Autrement dit, il indique combien de jours les marchandises restent en stock avant de générer une vente.
Formule simplifiée
DIO = (Stock moyen / Coût des ventes) × 365
Exemple
Une entreprise possède :
230 000 € de stock
1 400 000 € de coût des ventes
Le calcul est le suivant :
DIO = (230 000 / 1 400 000) × 365 ≈ 60 jours
Cela signifie que les produits restent en moyenne deux mois en stock avant d’être vendus.
Lecture concrète du DIO
On peut également interpréter ce résultat en termes de trésorerie immobilisée.
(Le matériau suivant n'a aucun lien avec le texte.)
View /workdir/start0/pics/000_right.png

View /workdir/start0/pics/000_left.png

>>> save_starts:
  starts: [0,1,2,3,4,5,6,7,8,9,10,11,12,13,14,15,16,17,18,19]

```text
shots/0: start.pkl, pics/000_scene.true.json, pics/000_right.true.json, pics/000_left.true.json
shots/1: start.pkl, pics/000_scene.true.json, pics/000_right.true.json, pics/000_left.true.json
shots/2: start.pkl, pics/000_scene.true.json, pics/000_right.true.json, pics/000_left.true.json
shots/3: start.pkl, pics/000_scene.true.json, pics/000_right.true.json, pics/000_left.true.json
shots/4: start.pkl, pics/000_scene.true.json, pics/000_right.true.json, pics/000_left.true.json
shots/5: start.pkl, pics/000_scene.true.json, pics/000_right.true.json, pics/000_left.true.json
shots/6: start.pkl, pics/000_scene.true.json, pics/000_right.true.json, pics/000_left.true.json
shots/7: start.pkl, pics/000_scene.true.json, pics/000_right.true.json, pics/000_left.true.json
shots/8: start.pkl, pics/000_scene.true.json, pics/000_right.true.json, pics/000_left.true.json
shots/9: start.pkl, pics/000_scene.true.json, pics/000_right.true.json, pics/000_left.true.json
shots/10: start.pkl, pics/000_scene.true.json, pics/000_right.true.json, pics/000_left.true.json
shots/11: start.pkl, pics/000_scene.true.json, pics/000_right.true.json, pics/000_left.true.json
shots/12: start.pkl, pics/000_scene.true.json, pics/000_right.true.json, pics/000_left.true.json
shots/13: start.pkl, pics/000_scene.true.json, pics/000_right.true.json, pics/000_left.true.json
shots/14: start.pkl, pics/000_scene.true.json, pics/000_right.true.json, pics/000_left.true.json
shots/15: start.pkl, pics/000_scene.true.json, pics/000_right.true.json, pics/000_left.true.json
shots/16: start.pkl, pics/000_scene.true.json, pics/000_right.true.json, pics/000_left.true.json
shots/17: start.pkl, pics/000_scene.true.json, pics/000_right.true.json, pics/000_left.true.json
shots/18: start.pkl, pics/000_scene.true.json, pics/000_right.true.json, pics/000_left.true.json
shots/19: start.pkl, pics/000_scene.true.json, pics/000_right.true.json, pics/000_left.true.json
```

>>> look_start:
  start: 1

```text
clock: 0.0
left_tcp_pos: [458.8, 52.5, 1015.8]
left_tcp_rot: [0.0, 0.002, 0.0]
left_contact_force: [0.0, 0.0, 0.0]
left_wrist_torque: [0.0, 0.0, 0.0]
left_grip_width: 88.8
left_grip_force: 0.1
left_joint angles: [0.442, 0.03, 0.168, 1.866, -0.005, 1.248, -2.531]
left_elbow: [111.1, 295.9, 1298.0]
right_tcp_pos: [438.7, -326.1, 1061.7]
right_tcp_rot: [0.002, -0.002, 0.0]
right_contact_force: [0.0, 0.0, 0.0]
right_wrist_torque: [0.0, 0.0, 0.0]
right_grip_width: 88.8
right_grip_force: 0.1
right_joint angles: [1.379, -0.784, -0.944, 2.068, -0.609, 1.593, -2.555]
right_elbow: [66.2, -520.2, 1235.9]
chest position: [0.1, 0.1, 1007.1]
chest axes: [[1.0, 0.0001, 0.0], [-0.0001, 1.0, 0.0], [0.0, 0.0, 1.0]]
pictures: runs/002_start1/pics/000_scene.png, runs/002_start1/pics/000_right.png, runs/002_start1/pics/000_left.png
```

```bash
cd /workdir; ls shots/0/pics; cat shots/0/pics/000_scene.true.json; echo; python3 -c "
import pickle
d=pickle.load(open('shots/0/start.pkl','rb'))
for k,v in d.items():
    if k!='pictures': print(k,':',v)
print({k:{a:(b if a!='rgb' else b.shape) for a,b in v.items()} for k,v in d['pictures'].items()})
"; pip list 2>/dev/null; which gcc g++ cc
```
Chaque jour de production ou de vente représente environ :
1 400 000 € / 365 ≈ 3 835 € de marchandises
Avec un DIO de 60 jours, l’entreprise immobilise donc environ :
60 × 3 835 ≈ 230 000 € dans ses stocks
Autrement dit, 230 000 € de trésorerie sont immobilisés dans les marchandises en attente de vente.
Pourquoi le stock impacte la trésorerie ?
Le stock représente une quantité d’argent immobilisée dans l’entreprise.
Ainsi, plus le niveau de stock est élevé :
plus la trésorerie est immobilisée
plus le risque d’invendus ou d’obsolescence augmente
plus le besoin de financement de l’activité est important
En pratique, un niveau de stock élevé signifie que l’entreprise a déjà dépensé de l’argent pour des produits qui n’ont pas encore généré de chiffre d’affaires.
Autrement dit, la trésorerie est immobilisée dans l’entrepôt plutôt que sur le compte bancaire.
Dans certaines PME industrielles ou de négoce, quelques semaines de stock supplémentaires peuvent représenter plusieurs dizaines de milliers d’euros de trésorerie immobilisée.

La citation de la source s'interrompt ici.